Introduction Degree of hepatocellular injury, necrosis/apoptosis and inflammation may be assessed by the serum markers that reflect the pathogenic process. We investigated the correlation of circulating miR-122, High Mobility Group Box-1 (HMGB1), soluble Fas (sFas) and caspase-cleaved fragment of keratin-18 (CK18) with histological changes in liver biopsy of patients with non-alcoholic fatty liver disease (NAFLD).
Methods Serum analytes were determined in two independent cohorts of patients with NAFLD (derivation cohort n = 165, validation cohort n = 101). Histological parameters were scored using Clinical Research Network system; patients with NAFLD activity scores (NAS) of ≥3 were classified as borderline non-alcoholic steatohepatitis (NASH) and ≥ 5 as definite NASH.
Results There were no significant differences in miR-122, HMGB1, sFas and CK18 M30 levels between those with low (0–2) and high (3–4) stage of fibrosis.

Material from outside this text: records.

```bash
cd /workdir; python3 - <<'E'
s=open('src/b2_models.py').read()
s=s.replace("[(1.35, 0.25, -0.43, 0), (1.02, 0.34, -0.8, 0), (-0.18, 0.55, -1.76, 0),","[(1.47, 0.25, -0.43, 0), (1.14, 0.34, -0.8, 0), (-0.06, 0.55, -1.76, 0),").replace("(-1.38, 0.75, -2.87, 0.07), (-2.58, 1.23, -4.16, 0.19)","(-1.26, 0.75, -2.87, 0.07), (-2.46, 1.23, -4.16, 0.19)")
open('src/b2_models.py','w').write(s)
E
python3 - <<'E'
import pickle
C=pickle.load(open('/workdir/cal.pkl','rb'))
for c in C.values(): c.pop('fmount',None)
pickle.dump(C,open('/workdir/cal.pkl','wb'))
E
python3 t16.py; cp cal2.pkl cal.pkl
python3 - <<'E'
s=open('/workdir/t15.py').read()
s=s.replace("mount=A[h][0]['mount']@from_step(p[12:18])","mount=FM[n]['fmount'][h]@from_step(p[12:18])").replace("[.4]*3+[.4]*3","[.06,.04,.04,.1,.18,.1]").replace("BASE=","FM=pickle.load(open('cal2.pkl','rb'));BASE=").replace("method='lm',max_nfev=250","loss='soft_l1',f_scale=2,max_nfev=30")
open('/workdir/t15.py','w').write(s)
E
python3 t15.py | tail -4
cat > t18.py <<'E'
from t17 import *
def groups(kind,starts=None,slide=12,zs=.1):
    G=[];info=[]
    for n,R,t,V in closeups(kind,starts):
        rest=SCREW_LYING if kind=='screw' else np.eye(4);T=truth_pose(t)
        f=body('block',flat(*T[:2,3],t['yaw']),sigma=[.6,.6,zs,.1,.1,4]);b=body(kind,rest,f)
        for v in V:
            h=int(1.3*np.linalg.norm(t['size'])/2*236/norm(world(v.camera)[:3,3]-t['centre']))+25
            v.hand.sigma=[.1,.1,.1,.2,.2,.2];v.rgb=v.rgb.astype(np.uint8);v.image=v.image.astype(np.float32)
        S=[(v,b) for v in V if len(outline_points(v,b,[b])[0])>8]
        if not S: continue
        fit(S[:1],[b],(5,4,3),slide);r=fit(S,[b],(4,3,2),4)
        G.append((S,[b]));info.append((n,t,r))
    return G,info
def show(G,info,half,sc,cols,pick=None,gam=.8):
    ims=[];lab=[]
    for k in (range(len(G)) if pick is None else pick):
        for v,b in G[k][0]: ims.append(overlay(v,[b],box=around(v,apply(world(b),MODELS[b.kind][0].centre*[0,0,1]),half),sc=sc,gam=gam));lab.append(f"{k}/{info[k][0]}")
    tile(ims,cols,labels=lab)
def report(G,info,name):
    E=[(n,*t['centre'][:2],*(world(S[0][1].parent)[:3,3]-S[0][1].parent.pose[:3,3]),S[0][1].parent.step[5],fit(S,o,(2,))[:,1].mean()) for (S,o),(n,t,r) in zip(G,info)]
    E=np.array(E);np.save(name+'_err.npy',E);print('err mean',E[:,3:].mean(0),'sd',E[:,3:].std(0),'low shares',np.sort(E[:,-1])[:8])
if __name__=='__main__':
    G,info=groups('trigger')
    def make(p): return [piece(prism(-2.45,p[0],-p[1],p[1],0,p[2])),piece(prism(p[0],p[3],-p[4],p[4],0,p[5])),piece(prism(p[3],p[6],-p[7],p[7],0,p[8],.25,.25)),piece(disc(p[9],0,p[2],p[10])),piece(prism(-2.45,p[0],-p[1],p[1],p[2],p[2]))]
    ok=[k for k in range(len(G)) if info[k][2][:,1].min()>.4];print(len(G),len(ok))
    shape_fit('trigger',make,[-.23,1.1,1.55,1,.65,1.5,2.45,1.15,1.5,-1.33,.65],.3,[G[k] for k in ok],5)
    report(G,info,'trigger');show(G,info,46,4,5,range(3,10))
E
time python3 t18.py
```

Both CK18 M30 as well as CK18 M65 correlated with grades of ballooning (p = 0.003 and p = 0.001) and lobular inflammation (p = 0.006 and p = 0.001). Table 1 summarises the serum levels of all the evaluated markers in subgroups of patients classified as borderline or definite NASH when only patients with low grade fibrosis were included (derivation cohort, n = 145 and validation cohort, n = 90). Importantly, when the cut-off values for CK18 M30 (395 U/L) was used on its own, 57/86 (66%) patients with definite NASH were missed.
Conclusion Biomarkers, UKof cell injury and death in combination have a potential to detect on-going histological activity in NAFLD.
Disclosure of Interest None Declared.